Once I was finished, he lightly brushes his fingers through my hair. “And I’m not leaving you alone like this today... Where might your phone be, Dearie?” He asks softly. “There’s one in the kitchen... Why?” I ask a bit shakily.

“I’m going to call that doctor I’ve been working with. Let him know I’m not coming in today.”

“Adrian-”

“Amora, you come first in my life! You are everything to me. When you’re sick like this, I’m going to take care of you! And most definitely when you’re carrying little bean and sick, without a doubt you will come first... I will be right back, princess.” He places a kiss to the top of my head before exiting out of the bathroom.

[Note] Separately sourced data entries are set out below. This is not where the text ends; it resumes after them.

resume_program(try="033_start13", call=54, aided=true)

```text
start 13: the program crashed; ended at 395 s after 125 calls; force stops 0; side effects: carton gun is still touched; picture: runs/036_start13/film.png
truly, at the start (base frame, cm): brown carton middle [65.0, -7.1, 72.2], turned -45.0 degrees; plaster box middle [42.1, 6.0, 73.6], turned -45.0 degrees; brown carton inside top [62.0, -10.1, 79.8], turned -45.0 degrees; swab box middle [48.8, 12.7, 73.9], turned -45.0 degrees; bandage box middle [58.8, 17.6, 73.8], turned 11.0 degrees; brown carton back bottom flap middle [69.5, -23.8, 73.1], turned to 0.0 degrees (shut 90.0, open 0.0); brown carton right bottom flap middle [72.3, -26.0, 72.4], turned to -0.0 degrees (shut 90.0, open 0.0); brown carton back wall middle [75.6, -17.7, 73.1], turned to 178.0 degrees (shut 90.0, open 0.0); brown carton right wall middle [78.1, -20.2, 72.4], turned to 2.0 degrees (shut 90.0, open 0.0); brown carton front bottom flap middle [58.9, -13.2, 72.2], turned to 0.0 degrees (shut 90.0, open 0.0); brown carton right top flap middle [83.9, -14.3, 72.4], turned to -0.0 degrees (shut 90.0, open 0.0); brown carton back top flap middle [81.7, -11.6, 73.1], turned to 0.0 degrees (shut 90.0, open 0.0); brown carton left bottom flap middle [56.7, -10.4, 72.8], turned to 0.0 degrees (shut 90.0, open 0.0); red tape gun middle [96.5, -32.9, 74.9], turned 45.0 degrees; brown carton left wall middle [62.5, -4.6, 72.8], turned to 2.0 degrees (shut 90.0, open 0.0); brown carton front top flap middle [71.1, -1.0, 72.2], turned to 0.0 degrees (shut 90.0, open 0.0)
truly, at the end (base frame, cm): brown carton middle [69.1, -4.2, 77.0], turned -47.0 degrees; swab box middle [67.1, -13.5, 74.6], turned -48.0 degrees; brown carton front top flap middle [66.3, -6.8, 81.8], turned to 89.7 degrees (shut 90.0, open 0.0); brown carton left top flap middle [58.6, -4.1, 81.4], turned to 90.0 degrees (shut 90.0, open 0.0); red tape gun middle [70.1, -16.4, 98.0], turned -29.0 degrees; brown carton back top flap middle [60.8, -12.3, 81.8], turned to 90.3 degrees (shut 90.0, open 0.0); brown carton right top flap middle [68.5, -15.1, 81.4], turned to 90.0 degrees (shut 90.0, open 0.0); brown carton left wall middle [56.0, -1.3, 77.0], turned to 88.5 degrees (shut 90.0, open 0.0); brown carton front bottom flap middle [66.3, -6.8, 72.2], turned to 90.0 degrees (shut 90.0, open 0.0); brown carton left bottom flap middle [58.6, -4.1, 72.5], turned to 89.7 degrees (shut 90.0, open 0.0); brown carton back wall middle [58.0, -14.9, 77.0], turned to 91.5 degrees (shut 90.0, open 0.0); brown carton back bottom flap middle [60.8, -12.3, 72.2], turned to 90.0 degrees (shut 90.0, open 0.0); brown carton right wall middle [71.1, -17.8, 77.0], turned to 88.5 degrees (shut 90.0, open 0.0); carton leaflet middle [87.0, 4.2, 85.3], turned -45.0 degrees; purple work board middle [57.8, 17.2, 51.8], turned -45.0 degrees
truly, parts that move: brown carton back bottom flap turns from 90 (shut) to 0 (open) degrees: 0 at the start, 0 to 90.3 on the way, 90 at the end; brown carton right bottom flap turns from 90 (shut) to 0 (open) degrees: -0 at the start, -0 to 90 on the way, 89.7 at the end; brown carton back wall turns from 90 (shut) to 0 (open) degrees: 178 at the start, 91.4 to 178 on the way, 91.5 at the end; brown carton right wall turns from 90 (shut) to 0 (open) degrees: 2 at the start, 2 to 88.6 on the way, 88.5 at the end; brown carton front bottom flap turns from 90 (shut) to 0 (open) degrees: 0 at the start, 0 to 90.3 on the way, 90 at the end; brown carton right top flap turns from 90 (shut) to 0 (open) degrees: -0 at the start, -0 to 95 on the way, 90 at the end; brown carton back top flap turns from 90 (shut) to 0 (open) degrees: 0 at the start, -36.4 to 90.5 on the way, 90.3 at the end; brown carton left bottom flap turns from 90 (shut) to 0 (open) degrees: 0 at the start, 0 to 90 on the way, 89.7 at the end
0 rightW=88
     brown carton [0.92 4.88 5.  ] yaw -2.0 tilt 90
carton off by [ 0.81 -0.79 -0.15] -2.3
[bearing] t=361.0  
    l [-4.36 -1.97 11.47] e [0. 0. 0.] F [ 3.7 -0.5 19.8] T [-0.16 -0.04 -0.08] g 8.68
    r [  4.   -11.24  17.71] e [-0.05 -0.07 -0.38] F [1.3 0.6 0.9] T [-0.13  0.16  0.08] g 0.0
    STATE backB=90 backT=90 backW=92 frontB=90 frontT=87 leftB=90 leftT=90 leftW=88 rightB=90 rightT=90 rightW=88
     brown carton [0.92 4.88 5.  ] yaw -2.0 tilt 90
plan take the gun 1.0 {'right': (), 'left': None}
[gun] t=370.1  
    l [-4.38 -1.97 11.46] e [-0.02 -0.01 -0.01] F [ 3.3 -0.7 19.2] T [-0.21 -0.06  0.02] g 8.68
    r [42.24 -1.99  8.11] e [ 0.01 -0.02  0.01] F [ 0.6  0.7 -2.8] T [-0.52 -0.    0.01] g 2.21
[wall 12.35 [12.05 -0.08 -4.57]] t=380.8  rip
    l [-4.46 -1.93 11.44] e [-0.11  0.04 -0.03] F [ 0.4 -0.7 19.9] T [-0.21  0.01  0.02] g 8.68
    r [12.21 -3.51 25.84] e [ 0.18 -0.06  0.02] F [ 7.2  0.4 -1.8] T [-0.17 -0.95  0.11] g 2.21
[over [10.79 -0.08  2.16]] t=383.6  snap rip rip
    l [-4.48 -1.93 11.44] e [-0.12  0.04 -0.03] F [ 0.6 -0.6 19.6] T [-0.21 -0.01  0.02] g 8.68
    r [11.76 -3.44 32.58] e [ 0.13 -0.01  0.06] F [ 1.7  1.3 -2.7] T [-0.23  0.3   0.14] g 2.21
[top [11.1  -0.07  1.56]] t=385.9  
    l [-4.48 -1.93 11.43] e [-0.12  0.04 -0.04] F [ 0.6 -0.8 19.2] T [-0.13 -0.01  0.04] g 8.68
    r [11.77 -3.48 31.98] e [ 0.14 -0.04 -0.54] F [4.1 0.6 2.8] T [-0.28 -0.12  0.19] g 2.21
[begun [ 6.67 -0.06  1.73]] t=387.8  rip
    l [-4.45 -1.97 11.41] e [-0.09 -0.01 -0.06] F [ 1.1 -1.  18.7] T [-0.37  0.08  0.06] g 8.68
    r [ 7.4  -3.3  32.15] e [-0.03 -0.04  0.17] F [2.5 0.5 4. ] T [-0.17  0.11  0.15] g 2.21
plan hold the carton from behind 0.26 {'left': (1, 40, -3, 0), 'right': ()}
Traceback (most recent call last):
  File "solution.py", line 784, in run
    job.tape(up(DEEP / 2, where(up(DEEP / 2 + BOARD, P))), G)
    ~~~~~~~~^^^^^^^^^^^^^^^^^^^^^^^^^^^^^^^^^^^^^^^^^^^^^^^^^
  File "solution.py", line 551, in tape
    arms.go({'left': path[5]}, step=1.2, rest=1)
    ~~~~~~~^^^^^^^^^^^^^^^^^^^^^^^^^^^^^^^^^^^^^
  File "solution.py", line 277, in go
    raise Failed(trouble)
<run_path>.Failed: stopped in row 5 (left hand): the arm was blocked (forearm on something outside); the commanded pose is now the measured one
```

I slowly stand myself up and walk over to the sink to rinse my mouth out. When I was done, I head back into my bedroom just as he finished getting himself dressed. He immediately notices me and helps me over to the bed and lays me down.

“It is still pretty early, sweetheart. Even if I did go to work, it wouldn’t be for another 2 hours yet. But I am still going to give him a call quick.” He says as he covers the blanket over me. “Try to get some more sleep. I will be right back as soon as I finish with the call, alright?” He assures me as he pushes my hair out of my face. “Alright.”

“I love you.”

“I love you too.” Giving me a gentle kiss, he walks out of the room to make the call.